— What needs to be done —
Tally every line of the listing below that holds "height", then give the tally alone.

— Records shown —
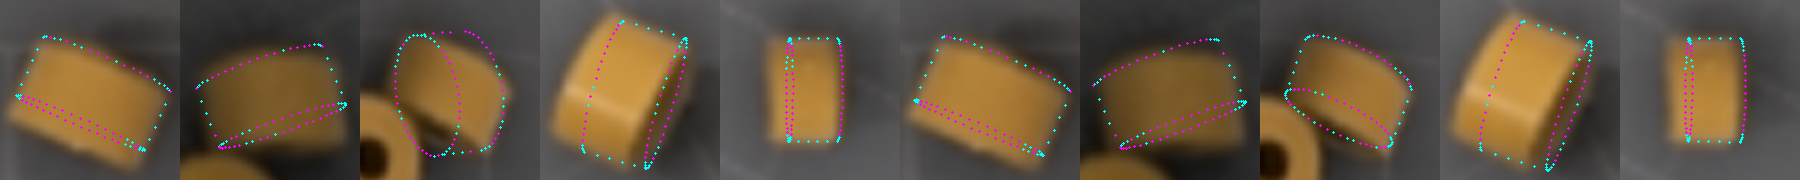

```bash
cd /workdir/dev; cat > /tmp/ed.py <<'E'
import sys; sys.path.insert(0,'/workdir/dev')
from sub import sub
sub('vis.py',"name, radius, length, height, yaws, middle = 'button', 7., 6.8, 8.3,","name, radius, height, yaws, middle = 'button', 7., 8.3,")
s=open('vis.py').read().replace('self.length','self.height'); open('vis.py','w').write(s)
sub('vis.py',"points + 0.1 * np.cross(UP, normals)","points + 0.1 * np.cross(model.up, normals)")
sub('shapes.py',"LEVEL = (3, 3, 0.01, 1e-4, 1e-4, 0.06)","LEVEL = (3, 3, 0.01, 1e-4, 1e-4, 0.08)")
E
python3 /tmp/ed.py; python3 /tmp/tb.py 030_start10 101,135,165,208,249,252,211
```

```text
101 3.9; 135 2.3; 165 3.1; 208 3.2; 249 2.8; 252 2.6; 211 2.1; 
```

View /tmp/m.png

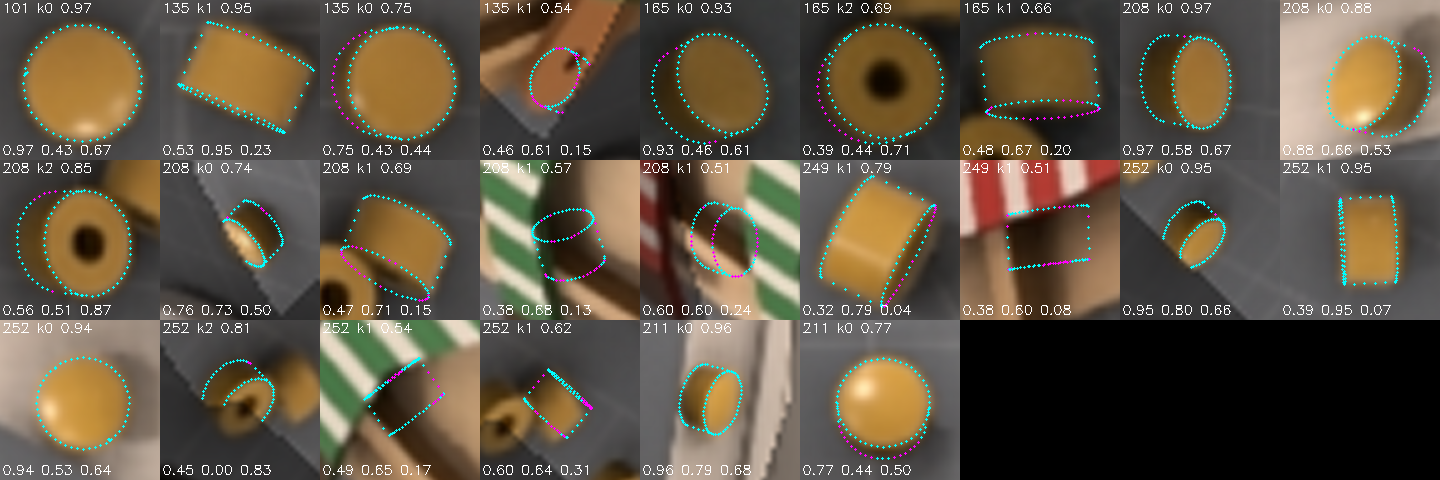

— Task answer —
2